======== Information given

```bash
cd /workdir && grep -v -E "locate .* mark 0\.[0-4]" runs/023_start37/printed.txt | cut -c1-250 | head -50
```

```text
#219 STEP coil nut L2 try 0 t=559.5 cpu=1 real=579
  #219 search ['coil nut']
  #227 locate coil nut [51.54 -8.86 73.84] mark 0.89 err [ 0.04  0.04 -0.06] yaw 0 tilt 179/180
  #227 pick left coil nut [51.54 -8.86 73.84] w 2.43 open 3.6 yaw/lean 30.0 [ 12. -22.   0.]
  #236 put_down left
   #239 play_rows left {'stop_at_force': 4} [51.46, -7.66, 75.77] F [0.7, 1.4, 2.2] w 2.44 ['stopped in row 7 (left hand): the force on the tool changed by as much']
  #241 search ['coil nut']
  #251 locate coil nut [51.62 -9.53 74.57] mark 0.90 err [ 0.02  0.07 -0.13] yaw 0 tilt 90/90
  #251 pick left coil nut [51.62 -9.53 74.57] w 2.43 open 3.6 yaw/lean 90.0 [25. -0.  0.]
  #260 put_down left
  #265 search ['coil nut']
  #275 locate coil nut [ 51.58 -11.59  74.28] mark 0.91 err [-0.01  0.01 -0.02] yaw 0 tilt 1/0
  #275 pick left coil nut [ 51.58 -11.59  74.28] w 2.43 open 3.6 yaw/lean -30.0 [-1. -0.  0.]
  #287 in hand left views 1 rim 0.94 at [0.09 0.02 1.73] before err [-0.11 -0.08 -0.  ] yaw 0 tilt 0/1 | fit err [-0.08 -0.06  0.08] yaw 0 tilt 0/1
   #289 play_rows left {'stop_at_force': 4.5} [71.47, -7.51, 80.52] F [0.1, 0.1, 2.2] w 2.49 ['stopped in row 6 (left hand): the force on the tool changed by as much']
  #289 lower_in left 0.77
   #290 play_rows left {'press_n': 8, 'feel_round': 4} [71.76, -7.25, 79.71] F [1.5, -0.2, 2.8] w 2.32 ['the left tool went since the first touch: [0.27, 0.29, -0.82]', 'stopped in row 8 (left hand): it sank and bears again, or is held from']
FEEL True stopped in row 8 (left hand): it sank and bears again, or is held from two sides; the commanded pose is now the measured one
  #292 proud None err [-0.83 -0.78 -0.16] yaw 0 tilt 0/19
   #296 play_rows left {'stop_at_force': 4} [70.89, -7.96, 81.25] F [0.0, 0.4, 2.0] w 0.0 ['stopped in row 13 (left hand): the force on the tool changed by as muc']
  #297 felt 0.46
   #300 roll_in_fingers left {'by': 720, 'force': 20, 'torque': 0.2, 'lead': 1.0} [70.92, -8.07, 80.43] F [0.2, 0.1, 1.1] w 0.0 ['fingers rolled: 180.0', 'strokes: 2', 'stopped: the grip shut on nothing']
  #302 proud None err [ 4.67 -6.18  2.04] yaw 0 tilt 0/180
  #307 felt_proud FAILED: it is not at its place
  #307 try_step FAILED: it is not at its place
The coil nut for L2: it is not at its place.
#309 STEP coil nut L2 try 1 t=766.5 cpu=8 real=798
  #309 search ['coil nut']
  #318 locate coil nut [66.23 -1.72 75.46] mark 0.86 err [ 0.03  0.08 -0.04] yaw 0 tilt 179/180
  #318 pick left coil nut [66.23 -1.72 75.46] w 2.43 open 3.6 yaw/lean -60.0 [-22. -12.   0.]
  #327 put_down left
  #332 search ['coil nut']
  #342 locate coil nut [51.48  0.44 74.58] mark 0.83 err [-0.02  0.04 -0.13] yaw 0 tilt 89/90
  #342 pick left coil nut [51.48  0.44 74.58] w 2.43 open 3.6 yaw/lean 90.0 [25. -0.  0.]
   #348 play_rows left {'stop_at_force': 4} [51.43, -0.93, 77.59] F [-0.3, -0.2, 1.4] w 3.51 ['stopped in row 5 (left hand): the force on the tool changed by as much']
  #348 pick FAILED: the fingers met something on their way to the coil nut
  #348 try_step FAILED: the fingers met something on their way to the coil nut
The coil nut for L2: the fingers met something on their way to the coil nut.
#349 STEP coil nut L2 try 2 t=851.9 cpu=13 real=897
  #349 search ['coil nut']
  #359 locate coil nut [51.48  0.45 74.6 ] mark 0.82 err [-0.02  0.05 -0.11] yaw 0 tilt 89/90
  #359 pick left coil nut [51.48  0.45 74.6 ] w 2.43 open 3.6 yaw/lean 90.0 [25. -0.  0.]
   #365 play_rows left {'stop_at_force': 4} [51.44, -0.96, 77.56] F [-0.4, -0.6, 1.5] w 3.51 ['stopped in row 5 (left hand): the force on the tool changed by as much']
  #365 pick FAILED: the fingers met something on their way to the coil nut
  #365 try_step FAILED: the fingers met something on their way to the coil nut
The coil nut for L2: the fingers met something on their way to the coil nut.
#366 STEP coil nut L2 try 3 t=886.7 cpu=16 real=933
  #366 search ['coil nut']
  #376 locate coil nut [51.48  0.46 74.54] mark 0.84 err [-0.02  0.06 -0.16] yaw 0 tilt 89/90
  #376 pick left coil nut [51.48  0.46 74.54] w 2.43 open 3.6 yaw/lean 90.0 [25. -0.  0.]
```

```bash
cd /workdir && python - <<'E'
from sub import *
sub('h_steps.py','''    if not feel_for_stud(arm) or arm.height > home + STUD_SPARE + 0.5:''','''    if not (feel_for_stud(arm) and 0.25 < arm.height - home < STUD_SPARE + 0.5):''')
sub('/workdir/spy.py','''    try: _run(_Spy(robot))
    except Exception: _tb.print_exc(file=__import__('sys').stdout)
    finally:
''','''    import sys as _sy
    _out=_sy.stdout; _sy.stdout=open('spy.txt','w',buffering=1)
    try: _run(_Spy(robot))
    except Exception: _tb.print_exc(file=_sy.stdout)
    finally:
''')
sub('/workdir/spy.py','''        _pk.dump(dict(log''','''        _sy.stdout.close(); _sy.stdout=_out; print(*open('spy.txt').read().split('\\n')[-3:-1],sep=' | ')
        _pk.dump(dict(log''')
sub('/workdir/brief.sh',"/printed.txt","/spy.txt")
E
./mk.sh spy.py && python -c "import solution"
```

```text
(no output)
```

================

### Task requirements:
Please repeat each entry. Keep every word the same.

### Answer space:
```bash
cd /workdir && grep -v -E "locate .* mark 0\.[0-4]" runs/023_start37/printed.txt | cut -c1-250 | head -50
```

```text
#219 STEP coil nut L2 try 0 t=559.5 cpu=1 real=579
  #219 search ['coil nut']
  #227 locate coil nut [51.54 -8.86 73.84] mark 0.89 err [ 0.04  0.04 -0.06] yaw 0 tilt 179/180
  #227 pick left coil nut [51.54 -8.86 73.84] w 2.43 open 3.6 yaw/lean 30.0 [ 12. -22.   0.]
  #236 put_down left
   #239 play_rows left {'stop_at_force': 4} [51.46, -7.66, 75.77] F [0.7, 1.4, 2.2] w 2.44 ['stopped in row 7 (left hand): the force on the tool changed by as much']
  #241 search ['coil nut']
  #251 locate coil nut [51.62 -9.53 74.57] mark 0.90 err [ 0.02  0.07 -0.13] yaw 0 tilt 90/90
  #251 pick left coil nut [51.62 -9.53 74.57] w 2.43 open 3.6 yaw/lean 90.0 [25. -0.  0.]
  #260 put_down left
  #265 search ['coil nut']
  #275 locate coil nut [ 51.58 -11.59  74.28] mark 0.91 err [-0.01  0.01 -0.02] yaw 0 tilt 1/0
  #275 pick left coil nut [ 51.58 -11.59  74.28] w 2.43 open 3.6 yaw/lean -30.0 [-1. -0.  0.]
  #287 in hand left views 1 rim 0.94 at [0.09 0.02 1.73] before err [-0.11 -0.08 -0.  ] yaw 0 tilt 0/1 | fit err [-0.08 -0.06  0.08] yaw 0 tilt 0/1
   #289 play_rows left {'stop_at_force': 4.5} [71.47, -7.51, 80.52] F [0.1, 0.1, 2.2] w 2.49 ['stopped in row 6 (left hand): the force on the tool changed by as much']
  #289 lower_in left 0.77
   #290 play_rows left {'press_n': 8, 'feel_round': 4} [71.76, -7.25, 79.71] F [1.5, -0.2, 2.8] w 2.32 ['the left tool went since the first touch: [0.27, 0.29, -0.82]', 'stopped in row 8 (left hand): it sank and bears again, or is held from']
FEEL True stopped in row 8 (left hand): it sank and bears again, or is held from two sides; the commanded pose is now the measured one
  #292 proud None err [-0.83 -0.78 -0.16] yaw 0 tilt 0/19
   #296 play_rows left {'stop_at_force': 4} [70.89, -7.96, 81.25] F [0.0, 0.4, 2.0] w 0.0 ['stopped in row 13 (left hand): the force on the tool changed by as muc']
  #297 felt 0.46
   #300 roll_in_fingers left {'by': 720, 'force': 20, 'torque': 0.2, 'lead': 1.0} [70.92, -8.07, 80.43] F [0.2, 0.1, 1.1] w 0.0 ['fingers rolled: 180.0', 'strokes: 2', 'stopped: the grip shut on nothing']
  #302 proud None err [ 4.67 -6.18  2.04] yaw 0 tilt 0/180
  #307 felt_proud FAILED: it is not at its place
  #307 try_step FAILED: it is not at its place
The coil nut for L2: it is not at its place.
#309 STEP coil nut L2 try 1 t=766.5 cpu=8 real=798
  #309 search ['coil nut']
  #318 locate coil nut [66.23 -1.72 75.46] mark 0.86 err [ 0.03  0.08 -0.04] yaw 0 tilt 179/180
  #318 pick left coil nut [66.23 -1.72 75.46] w 2.43 open 3.6 yaw/lean -60.0 [-22. -12.   0.]
  #327 put_down left
  #332 search ['coil nut']
  #342 locate coil nut [51.48  0.44 74.58] mark 0.83 err [-0.02  0.04 -0.13] yaw 0 tilt 89/90
  #342 pick left coil nut [51.48  0.44 74.58] w 2.43 open 3.6 yaw/lean 90.0 [25. -0.  0.]
   #348 play_rows left {'stop_at_force': 4} [51.43, -0.93, 77.59] F [-0.3, -0.2, 1.4] w 3.51 ['stopped in row 5 (left hand): the force on the tool changed by as much']
  #348 pick FAILED: the fingers met something on their way to the coil nut
  #348 try_step FAILED: the fingers met something on their way to the coil nut
The coil nut for L2: the fingers met something on their way to the coil nut.
#349 STEP coil nut L2 try 2 t=851.9 cpu=13 real=897
  #349 search ['coil nut']
  #359 locate coil nut [51.48  0.45 74.6 ] mark 0.82 err [-0.02  0.05 -0.11] yaw 0 tilt 89/90
  #359 pick left coil nut [51.48  0.45 74.6 ] w 2.43 open 3.6 yaw/lean 90.0 [25. -0.  0.]
   #365 play_rows left {'stop_at_force': 4} [51.44, -0.96, 77.56] F [-0.4, -0.6, 1.5] w 3.51 ['stopped in row 5 (left hand): the force on the tool changed by as much']
  #365 pick FAILED: the fingers met something on their way to the coil nut
  #365 try_step FAILED: the fingers met something on their way to the coil nut
The coil nut for L2: the fingers met something on their way to the coil nut.
#366 STEP coil nut L2 try 3 t=886.7 cpu=16 real=933
  #366 search ['coil nut']
  #376 locate coil nut [51.48  0.46 74.54] mark 0.84 err [-0.02  0.06 -0.16] yaw 0 tilt 89/90
  #376 pick left coil nut [51.48  0.46 74.54] w 2.43 open 3.6 yaw/lean 90.0 [25. -0.  0.]
```

```bash
cd /workdir && python - <<'E'
from sub import *
sub('h_steps.py','''    if not feel_for_stud(arm) or arm.height > home + STUD_SPARE + 0.5:''','''    if not (feel_for_stud(arm) and 0.25 < arm.height - home < STUD_SPARE + 0.5):''')
sub('/workdir/spy.py','''    try: _run(_Spy(robot))
    except Exception: _tb.print_exc(file=__import__('sys').stdout)
    finally:
''','''    import sys as _sy
    _out=_sy.stdout; _sy.stdout=open('spy.txt','w',buffering=1)
    try: _run(_Spy(robot))
    except Exception: _tb.print_exc(file=_sy.stdout)
    finally:
''')
sub('/workdir/spy.py','''        _pk.dump(dict(log''','''        _sy.stdout.close(); _sy.stdout=_out; print(*open('spy.txt').read().split('\\n')[-3:-1],sep=' | ')
        _pk.dump(dict(log''')
sub('/workdir/brief.sh',"/printed.txt","/spy.txt")
E
./mk.sh spy.py && python -c "import solution"
```

```text
(no output)
```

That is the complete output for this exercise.